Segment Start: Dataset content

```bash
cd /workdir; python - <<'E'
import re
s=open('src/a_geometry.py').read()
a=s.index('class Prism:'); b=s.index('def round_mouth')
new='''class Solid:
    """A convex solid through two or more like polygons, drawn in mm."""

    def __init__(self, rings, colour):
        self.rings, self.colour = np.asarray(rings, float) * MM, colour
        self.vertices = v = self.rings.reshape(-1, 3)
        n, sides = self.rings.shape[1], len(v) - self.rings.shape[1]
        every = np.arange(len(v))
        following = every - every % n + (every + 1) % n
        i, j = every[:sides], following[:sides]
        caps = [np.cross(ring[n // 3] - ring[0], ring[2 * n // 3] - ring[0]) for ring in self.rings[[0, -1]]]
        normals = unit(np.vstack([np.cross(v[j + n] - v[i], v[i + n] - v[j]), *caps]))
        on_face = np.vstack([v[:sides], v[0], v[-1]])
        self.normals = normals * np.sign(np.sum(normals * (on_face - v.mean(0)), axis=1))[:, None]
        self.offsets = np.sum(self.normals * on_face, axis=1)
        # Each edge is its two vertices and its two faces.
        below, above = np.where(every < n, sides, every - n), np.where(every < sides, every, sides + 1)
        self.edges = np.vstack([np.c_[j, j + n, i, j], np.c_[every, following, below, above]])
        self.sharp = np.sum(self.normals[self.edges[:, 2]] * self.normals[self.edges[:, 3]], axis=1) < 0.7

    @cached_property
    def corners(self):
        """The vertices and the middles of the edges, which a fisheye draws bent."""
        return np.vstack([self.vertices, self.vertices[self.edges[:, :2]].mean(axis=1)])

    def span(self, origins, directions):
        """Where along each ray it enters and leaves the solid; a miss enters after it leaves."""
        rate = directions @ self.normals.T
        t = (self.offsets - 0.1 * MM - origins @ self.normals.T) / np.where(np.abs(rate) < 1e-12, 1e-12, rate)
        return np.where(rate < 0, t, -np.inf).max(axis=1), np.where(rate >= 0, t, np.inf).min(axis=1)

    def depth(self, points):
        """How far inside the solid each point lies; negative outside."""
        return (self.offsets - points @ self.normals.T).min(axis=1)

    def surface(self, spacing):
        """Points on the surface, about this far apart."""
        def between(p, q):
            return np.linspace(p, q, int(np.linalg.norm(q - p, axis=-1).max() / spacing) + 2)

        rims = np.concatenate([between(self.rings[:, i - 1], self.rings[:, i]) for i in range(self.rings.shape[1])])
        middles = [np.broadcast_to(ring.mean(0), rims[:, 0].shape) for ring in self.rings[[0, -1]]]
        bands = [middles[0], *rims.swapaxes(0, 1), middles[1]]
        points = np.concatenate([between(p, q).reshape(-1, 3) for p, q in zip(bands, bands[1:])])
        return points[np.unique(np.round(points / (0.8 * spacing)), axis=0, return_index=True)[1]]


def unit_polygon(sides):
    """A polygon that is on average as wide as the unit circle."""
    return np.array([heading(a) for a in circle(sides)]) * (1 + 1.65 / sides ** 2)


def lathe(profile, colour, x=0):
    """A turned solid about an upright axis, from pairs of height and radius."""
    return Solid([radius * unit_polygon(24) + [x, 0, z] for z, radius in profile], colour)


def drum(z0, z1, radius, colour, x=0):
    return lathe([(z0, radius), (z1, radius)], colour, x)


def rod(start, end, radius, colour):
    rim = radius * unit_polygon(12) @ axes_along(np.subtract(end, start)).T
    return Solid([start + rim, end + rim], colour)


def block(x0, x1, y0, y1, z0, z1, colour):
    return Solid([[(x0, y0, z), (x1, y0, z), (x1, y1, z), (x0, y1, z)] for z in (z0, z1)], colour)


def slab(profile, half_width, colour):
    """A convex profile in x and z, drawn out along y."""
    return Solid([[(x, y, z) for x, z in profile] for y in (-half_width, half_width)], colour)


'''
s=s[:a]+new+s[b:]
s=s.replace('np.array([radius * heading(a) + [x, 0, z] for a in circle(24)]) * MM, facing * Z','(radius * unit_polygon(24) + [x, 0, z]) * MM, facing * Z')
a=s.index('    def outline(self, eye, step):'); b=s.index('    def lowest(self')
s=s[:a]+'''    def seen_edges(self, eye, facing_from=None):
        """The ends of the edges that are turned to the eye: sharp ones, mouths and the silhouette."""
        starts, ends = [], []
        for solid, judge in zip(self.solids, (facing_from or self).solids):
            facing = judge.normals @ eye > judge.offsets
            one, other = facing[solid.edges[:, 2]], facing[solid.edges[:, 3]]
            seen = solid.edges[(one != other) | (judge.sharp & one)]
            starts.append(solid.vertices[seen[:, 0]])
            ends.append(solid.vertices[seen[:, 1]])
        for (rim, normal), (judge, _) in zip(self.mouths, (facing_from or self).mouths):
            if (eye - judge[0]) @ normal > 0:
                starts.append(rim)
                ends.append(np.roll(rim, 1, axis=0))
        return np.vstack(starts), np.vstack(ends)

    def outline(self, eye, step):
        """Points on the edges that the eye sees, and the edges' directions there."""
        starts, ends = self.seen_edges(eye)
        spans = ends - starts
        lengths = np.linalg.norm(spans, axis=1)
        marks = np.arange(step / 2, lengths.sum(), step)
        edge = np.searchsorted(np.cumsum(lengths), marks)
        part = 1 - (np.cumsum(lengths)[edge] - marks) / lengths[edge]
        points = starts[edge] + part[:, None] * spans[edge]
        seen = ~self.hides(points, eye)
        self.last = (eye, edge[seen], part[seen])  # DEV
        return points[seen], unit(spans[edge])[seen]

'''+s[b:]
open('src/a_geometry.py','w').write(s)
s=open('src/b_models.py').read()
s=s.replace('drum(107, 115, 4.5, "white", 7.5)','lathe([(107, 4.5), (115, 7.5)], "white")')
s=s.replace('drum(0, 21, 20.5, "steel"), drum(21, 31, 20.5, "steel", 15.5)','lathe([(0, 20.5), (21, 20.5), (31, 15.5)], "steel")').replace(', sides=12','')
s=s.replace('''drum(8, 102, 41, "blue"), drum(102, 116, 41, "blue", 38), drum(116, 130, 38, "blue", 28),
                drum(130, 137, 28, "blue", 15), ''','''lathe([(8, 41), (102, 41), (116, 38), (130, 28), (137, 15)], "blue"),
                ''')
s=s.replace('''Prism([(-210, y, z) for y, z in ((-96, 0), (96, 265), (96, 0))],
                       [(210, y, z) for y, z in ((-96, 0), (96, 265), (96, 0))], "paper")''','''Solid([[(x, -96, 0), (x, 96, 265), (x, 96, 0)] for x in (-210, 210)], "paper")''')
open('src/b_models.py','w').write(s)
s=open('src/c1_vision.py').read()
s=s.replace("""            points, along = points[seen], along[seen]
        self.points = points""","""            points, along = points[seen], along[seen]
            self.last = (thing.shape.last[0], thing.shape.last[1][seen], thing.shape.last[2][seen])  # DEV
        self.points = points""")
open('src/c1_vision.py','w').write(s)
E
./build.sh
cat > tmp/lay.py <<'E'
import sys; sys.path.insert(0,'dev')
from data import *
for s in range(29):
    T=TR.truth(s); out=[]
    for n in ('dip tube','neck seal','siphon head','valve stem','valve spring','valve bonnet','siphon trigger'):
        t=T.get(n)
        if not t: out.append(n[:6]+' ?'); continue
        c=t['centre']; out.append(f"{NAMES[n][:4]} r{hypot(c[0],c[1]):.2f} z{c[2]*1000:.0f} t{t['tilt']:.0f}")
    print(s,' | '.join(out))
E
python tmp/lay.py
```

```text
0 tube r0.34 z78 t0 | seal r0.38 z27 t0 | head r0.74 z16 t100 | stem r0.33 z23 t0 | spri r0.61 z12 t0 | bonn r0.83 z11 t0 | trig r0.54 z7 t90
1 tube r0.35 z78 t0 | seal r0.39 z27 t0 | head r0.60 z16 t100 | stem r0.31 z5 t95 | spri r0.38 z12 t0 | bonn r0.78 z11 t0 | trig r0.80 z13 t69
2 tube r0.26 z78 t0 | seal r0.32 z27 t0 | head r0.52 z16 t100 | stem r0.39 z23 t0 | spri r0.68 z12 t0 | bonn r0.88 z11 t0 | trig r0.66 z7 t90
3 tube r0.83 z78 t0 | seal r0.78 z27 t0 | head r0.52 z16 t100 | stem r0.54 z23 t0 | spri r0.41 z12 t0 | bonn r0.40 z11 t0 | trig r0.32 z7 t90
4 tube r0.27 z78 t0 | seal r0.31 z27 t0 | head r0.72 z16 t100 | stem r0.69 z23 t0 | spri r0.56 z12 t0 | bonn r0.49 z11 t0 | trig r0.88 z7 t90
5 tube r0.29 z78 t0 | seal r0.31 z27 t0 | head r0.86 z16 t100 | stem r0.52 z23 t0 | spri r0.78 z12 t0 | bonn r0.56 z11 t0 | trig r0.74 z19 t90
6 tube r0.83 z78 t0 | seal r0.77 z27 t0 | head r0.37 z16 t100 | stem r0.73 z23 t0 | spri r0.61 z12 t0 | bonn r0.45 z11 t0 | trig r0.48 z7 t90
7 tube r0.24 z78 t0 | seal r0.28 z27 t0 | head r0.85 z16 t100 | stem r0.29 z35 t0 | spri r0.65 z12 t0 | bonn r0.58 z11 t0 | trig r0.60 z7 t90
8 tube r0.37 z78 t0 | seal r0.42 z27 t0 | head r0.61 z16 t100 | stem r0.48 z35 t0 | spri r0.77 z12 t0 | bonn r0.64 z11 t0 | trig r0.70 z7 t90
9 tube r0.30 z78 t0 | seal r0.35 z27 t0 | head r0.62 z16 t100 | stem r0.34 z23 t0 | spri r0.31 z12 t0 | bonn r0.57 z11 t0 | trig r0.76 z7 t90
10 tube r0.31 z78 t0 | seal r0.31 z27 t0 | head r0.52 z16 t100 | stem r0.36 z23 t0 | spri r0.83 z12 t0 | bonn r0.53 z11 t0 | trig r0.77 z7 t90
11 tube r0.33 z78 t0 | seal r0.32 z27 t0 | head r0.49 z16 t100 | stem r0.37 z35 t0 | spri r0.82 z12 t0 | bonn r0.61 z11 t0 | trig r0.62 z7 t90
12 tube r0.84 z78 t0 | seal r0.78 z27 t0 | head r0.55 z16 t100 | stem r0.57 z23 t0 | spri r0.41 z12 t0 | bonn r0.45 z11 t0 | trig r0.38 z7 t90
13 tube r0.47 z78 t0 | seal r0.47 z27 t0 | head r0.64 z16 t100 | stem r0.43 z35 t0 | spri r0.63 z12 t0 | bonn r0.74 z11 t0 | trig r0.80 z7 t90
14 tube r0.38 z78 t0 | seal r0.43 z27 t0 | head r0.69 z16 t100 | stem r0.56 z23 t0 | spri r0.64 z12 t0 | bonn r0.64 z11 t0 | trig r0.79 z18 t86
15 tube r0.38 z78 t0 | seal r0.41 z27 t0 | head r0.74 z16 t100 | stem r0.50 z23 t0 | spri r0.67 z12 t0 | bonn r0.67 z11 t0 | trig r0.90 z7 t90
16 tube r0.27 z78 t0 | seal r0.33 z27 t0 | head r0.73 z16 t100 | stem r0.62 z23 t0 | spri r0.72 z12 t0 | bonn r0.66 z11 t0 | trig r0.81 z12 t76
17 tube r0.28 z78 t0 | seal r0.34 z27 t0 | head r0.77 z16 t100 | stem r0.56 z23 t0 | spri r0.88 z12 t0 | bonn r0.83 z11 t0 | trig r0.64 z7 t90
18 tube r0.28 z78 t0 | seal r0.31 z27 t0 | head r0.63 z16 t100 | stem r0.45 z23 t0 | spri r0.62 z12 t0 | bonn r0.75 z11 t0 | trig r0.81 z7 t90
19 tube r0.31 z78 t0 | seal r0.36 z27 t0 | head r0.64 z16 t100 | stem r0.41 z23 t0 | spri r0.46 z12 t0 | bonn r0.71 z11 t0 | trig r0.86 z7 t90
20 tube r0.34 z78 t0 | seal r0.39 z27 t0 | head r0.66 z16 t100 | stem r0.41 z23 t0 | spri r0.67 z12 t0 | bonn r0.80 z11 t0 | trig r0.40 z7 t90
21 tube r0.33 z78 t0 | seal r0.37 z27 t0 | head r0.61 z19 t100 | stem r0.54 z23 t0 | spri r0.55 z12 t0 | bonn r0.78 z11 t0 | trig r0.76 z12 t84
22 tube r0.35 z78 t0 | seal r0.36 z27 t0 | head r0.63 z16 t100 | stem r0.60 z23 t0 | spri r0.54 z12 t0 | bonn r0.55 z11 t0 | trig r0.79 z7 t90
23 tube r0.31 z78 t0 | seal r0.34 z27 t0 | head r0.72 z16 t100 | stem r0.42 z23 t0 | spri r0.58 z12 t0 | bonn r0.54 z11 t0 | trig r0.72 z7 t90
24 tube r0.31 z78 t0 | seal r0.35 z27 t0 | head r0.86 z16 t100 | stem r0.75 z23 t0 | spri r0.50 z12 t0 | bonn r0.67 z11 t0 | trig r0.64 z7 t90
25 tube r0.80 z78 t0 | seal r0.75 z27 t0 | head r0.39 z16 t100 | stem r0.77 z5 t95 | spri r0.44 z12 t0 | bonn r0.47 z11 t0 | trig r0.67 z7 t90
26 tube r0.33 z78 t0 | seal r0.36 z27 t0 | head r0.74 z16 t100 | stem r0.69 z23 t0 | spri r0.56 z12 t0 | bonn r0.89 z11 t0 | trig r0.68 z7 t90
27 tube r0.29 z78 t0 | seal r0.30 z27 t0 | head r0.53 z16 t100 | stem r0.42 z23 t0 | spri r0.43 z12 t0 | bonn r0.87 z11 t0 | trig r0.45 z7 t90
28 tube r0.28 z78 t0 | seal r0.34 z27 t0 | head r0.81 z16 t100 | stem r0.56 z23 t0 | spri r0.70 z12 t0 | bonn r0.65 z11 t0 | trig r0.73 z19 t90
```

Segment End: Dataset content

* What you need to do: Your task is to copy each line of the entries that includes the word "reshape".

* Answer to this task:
        self.vertices = v = self.rings.reshape(-1, 3)
        points = np.concatenate([between(p, q).reshape(-1, 3) for p, q in zip(bands, bands[1:])])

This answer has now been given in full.